There's a 'black hole' in the market

Black holeNASA/JPL/CaltechArtist’s impression of a black hole.

Are you worried about the bond market? Maybe you should be.

At least that’s according to Paul Mortimer-Lee, chief North America economist at BNP-Paribas, who said that the bond market is not painting a pretty picture for the economy right now.

“The apparently inexorable downward trend in bond yields seems to suggest a black hole, with bond yields collapsing in on themselves, pulled down by an intense gravitational force,” wrote Mortimer-Lee in a note to clients.

Rather than monetary policy, Mortimer-Lee believes the bond market is reflecting short-term concerns like the political instability in Spain, the UK referendum on leaving the European Union, and the weak payrolls number. Adding on to those issues are long-term concerns that have been dragging down yields for some time.

“It seems to us that signs of US economic weakness are behind the shift in bond yields, aided and abetted by the failure of the Chinese economy to respond significantly in the upside following major stimulus,” said the note.

“We are minded to see the bond rally as a different manifestation of the turmoil we saw in the markets last August and early this year.”

Mortimer-Lee also asserted that going forward, these low rates reveal a worrying trend in investor confidence. Higher yields (in theory) should reflect the prospects for long-term growth and economic health. By being this low, in Mortimer-Lee’s opinion, investors are expressing serious concerns over the financial stability of global economies.

In addition, the trend of rates for long-term bonds sinking to levels near those of short-term bonds, also referred to as a flattening of the yield curve, presents concerns.

Here’s the economist (emphasis added):

Bond yields are inherently forward-looking. The bull flattening we have seen is not a good sign, because it signals less faith in future growth and/or inflation prospects. Chart 5 looks at US GDP growth and the shape of the US curve. It seems to suggest a lead of about a year between shifts in the curve and subsequent growth performance (measured year on year). Viewed in this light, the recent flattening of the bond curve looks worrying, since it seems to foreshadow a further slowdown in activity over coming months.
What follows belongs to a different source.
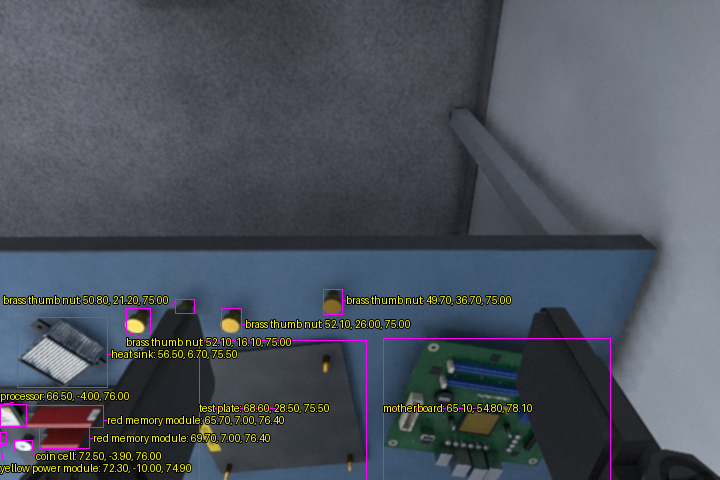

The inversion of the yield curve, or the yield of ten-year bonds falling below that of two-year bonds, has been noted as one of the most reliable predictors of a US recession. So as this gets closer to happening, recession fears may bubble up.

All in all, it is simply bad news from the bond markets said Mortimer Lee.

“Risk markets have often treated ‘bad news as good news’ in that weaker US activity signals a more accommodative Fed,” said Mortimer-Lee.

“However, the limited scope the Fed has to deal with significantly adverse developments should mean that eventually bad news gets seen for what it is: bad news.”